BREAKING: Jeff Wilke, Amazon CEO will retire

(Geekwire) – Amazon Consumer CEO Jeff Wilke to leave next year, will be replaced by operations chief Dave Clark
By Taylor Soper and Todd Bishop on August 21, 2020 at 6:38 am

Amazon Consumer CEO Jeff Wilke on stage at the 2017 GeekWire Summit. (GeekWire Photo / Dan DeLong)
Longtime Amazon executive Jeff Wilke, long considered a leading candidate to succeed Jeff Bezos as CEO, is leaving the company.

Wilke, the CEO of Amazon’s Worldwide Consumer business, will step down in the first quarter of next year, Amazon announced in an SEC filing on Friday, describing his departure as a retirement. He’ll be replaced by Dave Clark, currently senior vice president of worldwide operations.

“I don’t have a new job, and am as happy with and proud of Amazon as ever,” Wilke said in an internal memo to the company’s worldwide consumer employees on Friday morning. “So why leave? It’s just time. Time for Dave Clark to step in and lead the organization as CEO Worldwide Consumer. … Time for me to take time to explore personal interests that have taken a back seat for over two decades.”

Wilke, who joined Amazon in 1999, has led its consumer business through a period of unprecedented growth — stretching well beyond its origins in e-commerce and books to become a universal shopping destination. Amazon built physical retail stores, rolled out new devices, technologies and media, and expanded its fulfillment and delivery systems to reach customers around the world. The broader company has grown from 5,000 people to 1 million people worldwide during his tenure.

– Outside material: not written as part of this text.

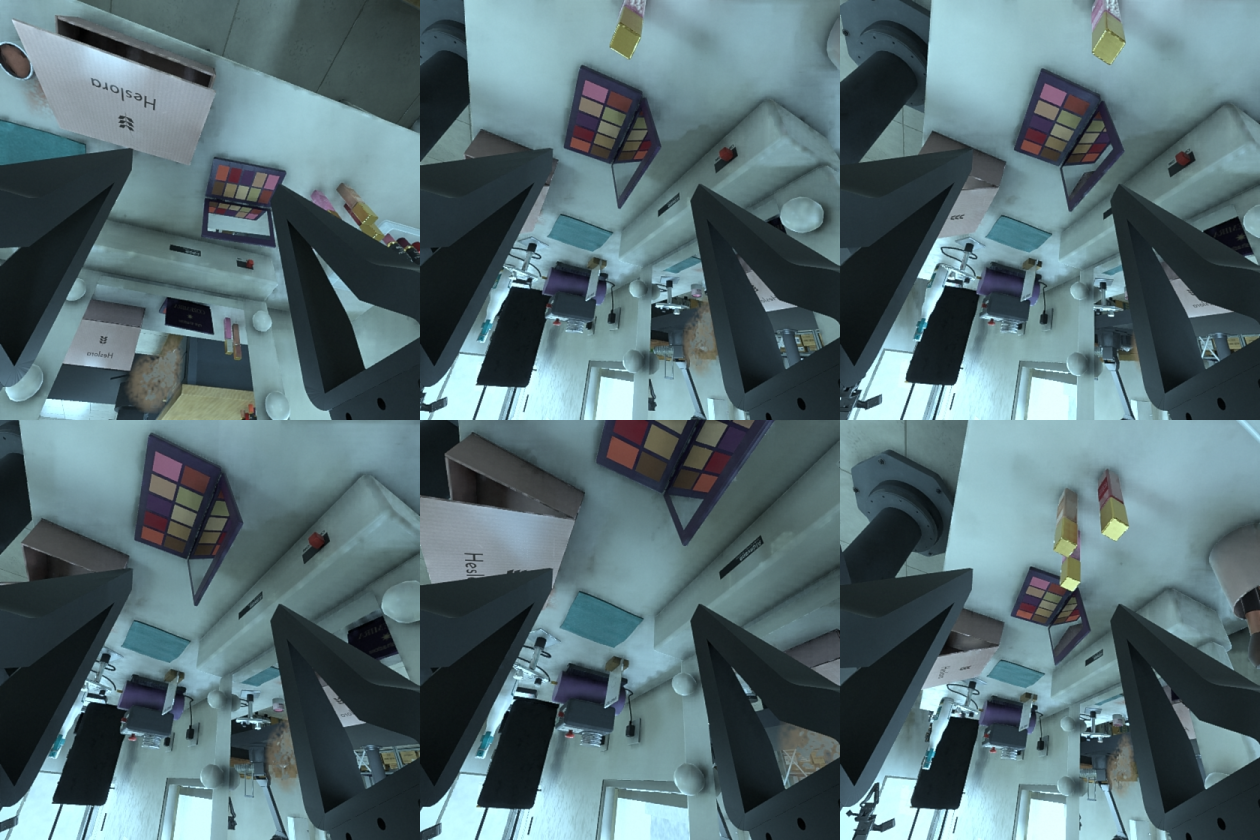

In his own memo to employees, Bezos called Wilke “simply one of those people without whom Amazon would be completely unrecognizable.”

“Since Jeff joined the company, I have been lucky enough to have him as my tutor,” Bezos wrote. I’ve learned so much from him, and I’m not the only one. He’s been an incredible teacher to all of us. That form of leadership is so leveraged. When you see us taking care of customers, you can thank Jeff for it. And there’s this important point: in tough moments and good ones, he’s been just plain fun to work with. Never underestimate the importance of that. It makes a difference.

Wilke, 52, took over Amazon’s North American consumer business in 2007 and was named CEO of Amazon’s Worldwide Consumer business in 2016. He oversees businesses that generated more than $200 billion in net sales in 2019, representing nearly 90% of Amazon’s overall net sales last year.

He grew up in Pittsburgh, studied chemical engineering at Princeton University, and did his graduate work in MIT’s Leaders for Global Operations program. His early operational roles in pharmaceuticals, chemicals and electronics gave him a unique perspective as he joined Amazon as Vice President and General Manager of Operations in September 1999, at the peak of the dot-com bubble.

During his Amazon tenure, Wilke became known for wearing flannel shirts during the fourth quarter of every year, in an effort to keep the company’s operations workers top of mind for the executive and headquarters teams. The subject line on Wilke’s Friday memo was, “Hanging up the flannel.” He wrote, “The flannel gave me a chance to talk about our operations and remind everyone of how dedicated and customer-focused our colleagues in the field were, too.”

Clark also joined Amazon in 1999. He became senior vice president of worldwide operations in 2013, running Amazon’s sprawling logistics arm.